Jana reached out an arm and let it rest on Ed's nipple. “I know that,” she whispered. She saw herself clearly now, lying on top of the bleached white sheets and the thin green wool blanket that made her itch, while the doctor towered above her. He was telling her the counselors suspected that she was faking sick. “The kids hate me,” she was crying. “If you send me back to my bunk they'll start teasing me again.”

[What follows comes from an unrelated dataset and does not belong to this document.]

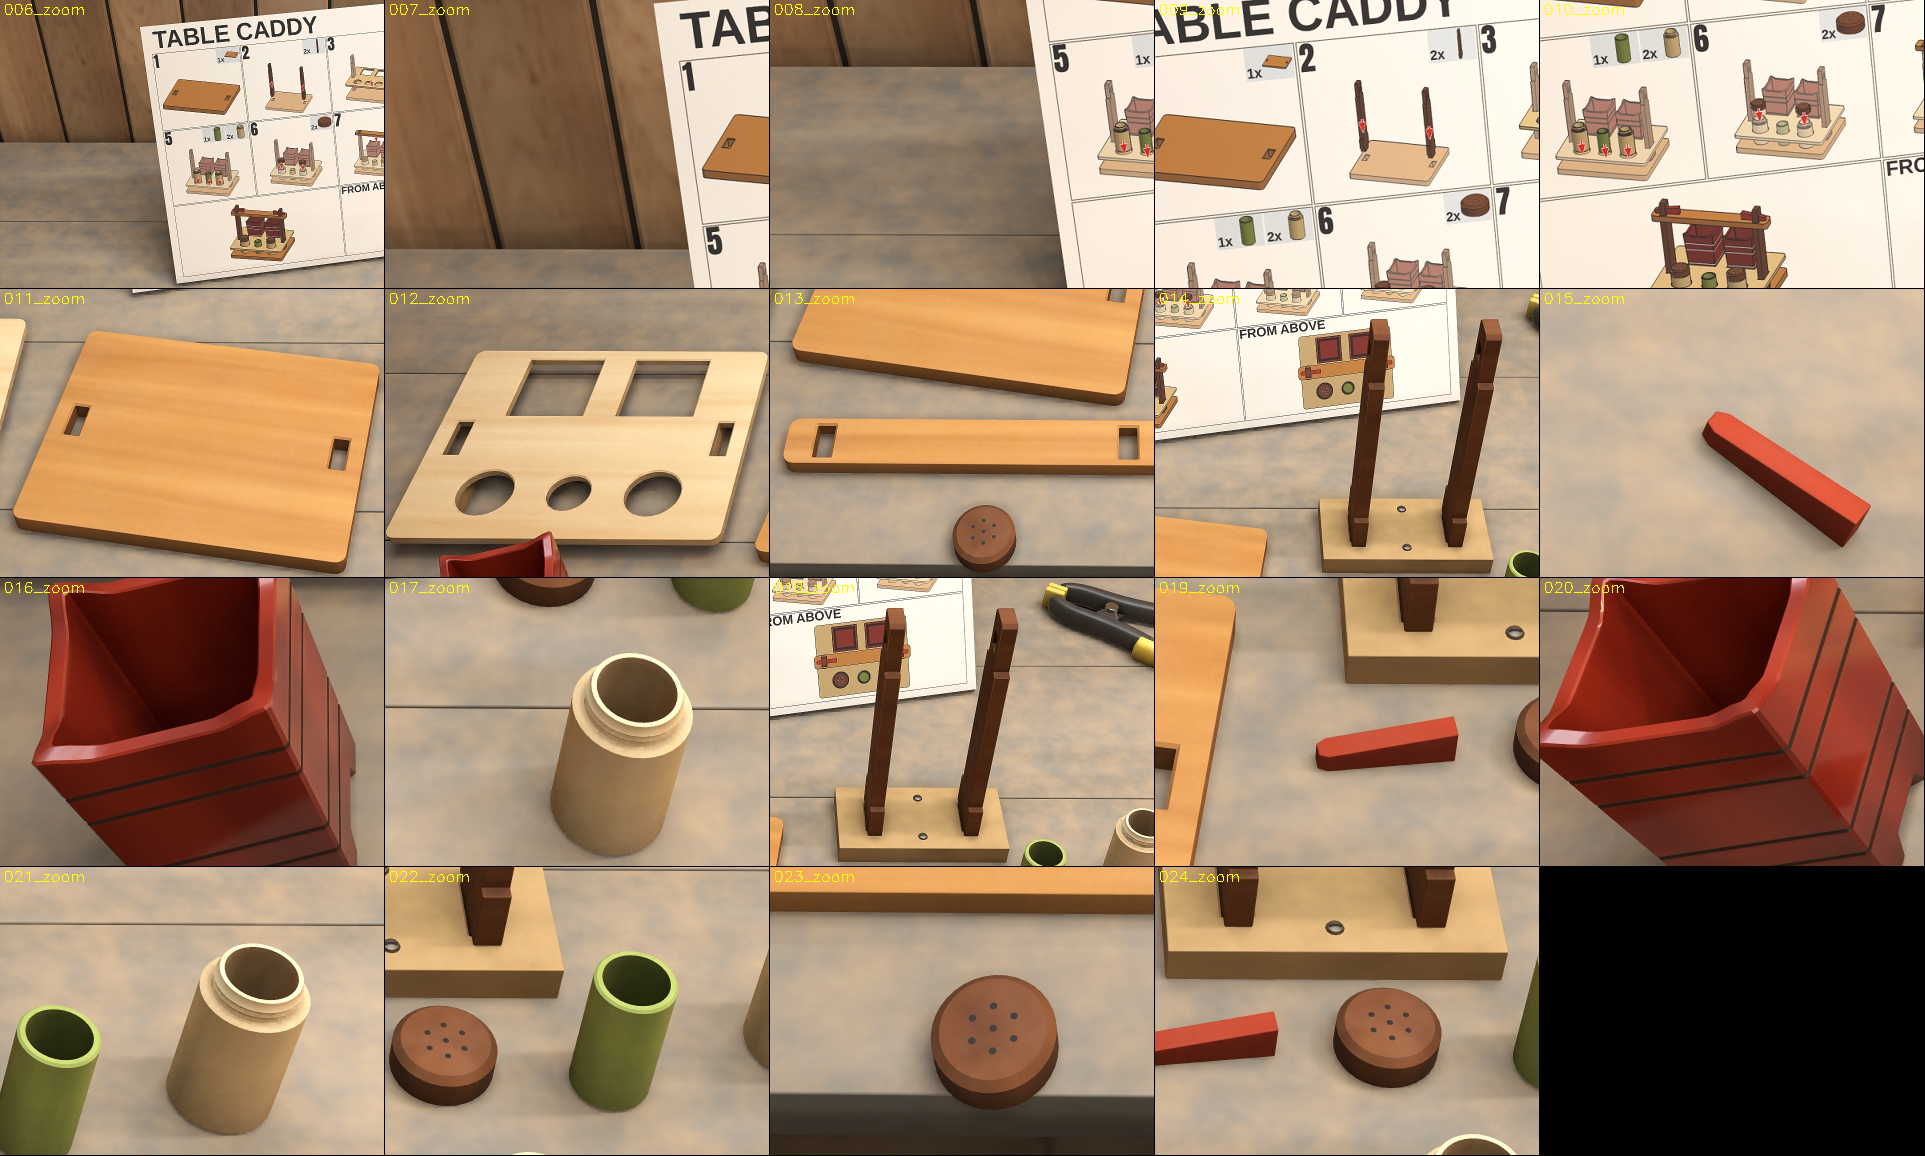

“Nobody hates you,” he assured her between kisses. He worked his way lower. “Besides, if things get too bad, you can always come back here. You'll always be welcome here.”
Tomorrow
, Ed had whispered,
tomorrow.

“I can't help being afraid,” she told Ed. “I still expect you to tell me I have to go back to my apartment tomorrow. You'll say the neighbors are starting to get suspicious because I'm here all the time. Like he did.”

“Like who?”

Jana sat up in bed, trembling. She'd certainly been thinking about that experience a lot lately, but she hadn't planned on telling Ed about it, not yet. The words just slipped out. She stared out the window at the blue haze coming from someone's TV set across the street. “A doctor who treated me when I went away to camp,” she said finally, and for the first time in years, she spoke his name: “Dr. Waters.”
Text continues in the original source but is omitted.